CIMB Research sees stronger earnings for SP Setia


KUALA LUMPUR: CIMB Equities Research sees stronger earnings for SP Setia in the second half of 2017, underpinned by improving domestic sales and better margins as it maps out its strategy to meet the RM4bil full-year sales target.

It said on Friday SP Setia’s annualised 1H17 core net profit made up 75% of its and 70% of Bloomberg consensus full-year forecasts. 

“The results were broadly in line as we expect a stronger 2H17 on the back of improving domestic sales and better margins (FY17F EBITDA margin: 23% vs. 1H17’s: 19%),” it said.

SP Setia’s revenue fell 10% on-year in 1H17 due to timing of billings but should pick up in the next two quarters, driven by RM8bil unbilled sales. 

However, the company achieved RM2.1bil sales in 1H17 (1H16: RM1.1bil), which accounted for 50% of its total full-year target sales of RM4bil. 

Its overseas projects were the star performer in 1H17, accounting for over 30% of total 1H17 sales. This was entirely contributed by Sapphire by the Gardens luxury residential apartments in Melbourne CBD (RM1.3bil GDV). 

CIMB Research said 70% of the units were sold within one week from the project's June 17 launch, with take-up rate to date creeping up to 74%.  
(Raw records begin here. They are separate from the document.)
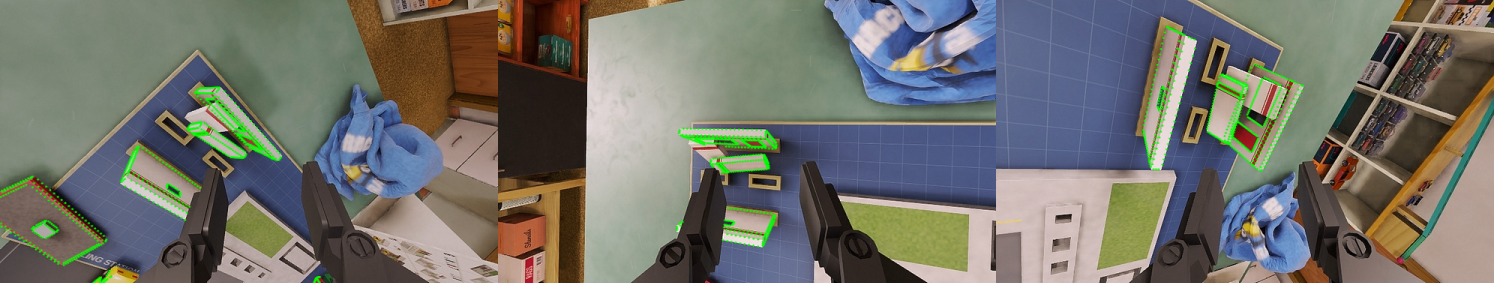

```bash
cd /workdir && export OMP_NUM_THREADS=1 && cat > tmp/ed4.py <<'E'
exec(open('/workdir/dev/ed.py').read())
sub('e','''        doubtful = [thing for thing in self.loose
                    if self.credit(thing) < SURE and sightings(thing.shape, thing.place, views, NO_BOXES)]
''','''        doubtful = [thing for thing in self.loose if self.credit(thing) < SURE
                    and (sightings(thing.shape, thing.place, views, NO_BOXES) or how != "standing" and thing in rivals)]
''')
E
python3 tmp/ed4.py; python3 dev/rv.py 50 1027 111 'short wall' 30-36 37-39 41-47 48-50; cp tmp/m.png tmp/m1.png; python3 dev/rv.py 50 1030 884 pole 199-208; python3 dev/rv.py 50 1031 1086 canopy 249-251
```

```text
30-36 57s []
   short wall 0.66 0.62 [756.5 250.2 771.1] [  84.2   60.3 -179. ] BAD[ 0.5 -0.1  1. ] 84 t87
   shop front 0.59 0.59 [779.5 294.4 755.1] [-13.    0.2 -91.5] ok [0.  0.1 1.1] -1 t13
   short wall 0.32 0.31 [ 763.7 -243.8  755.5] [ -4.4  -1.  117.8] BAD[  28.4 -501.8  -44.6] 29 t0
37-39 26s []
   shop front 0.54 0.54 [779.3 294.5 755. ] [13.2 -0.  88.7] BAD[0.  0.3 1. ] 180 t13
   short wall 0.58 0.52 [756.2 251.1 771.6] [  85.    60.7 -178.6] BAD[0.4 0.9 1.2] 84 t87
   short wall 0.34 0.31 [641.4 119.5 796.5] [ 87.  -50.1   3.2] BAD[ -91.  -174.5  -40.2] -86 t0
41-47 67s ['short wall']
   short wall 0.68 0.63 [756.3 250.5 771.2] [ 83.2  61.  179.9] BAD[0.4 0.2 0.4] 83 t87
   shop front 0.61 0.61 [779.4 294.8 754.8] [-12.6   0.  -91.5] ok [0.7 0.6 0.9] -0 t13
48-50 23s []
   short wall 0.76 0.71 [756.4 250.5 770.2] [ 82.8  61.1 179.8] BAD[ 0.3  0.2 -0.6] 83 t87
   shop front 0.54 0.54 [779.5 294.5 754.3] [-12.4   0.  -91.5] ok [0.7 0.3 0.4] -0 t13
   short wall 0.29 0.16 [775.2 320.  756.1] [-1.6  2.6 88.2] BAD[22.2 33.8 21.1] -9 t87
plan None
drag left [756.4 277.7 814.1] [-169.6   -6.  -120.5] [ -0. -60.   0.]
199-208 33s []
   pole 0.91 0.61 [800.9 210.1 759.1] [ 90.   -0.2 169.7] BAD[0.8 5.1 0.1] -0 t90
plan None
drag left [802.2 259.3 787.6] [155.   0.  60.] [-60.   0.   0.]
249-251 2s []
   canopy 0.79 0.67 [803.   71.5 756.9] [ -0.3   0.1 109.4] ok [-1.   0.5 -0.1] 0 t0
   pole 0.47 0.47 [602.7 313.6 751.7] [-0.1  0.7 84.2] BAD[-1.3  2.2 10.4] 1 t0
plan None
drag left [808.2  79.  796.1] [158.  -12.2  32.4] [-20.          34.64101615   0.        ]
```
Strategies to meet RM4bn full-year sales target  

During the results briefing, management reiterated its FY17 sales target of RM4bil. Its focus now shifts to domestic products in 2H17 with a total launch GDV of RM2.9bil. 

“Properties slated for launches in 2H17 are located in mature and highly accessible townships, underpinning Setia’s confidence of achieving good take-up rates. 

These townships include the group’s flagship Setia Alam, Setia EcoHill, and Setia Eco Park. Over 50% of the RM2.9bil launch GDV are landed units.  

“We see the I&P acquisition as an overall long-term positive as it would make Setia Malaysia's 3rd largest developer by land bank size. 

“However, the medium-term concern is potential dilution to earnings arising from the up to RM1.2bil rights issue (ordinary and preference shares) and RM1.2bil share placement,” the research house said.

CIMB Research said that in its previous report on the I&P acquisition, it highlighted potential downside risk of up to 33% to FY18F EPS, including the estimated dilutive impact from the enlarged share base.  

“We maintain our FY17-19 EPS forecasts but lower our target price by 7% as we impute the I&P deal, share placement proceeds, and new shares from the share placement and rights issue into our fully diluted realised net asset value.

“We also peg a higher 30% RNAV discount (20% before) in view of the likely sustained overhang on the share price pending the completion of all corporate actions.

“Maintain Hold; upside to our call is stronger-than-expected 2H17 sales while weaker sales are a key downside risk,” it said.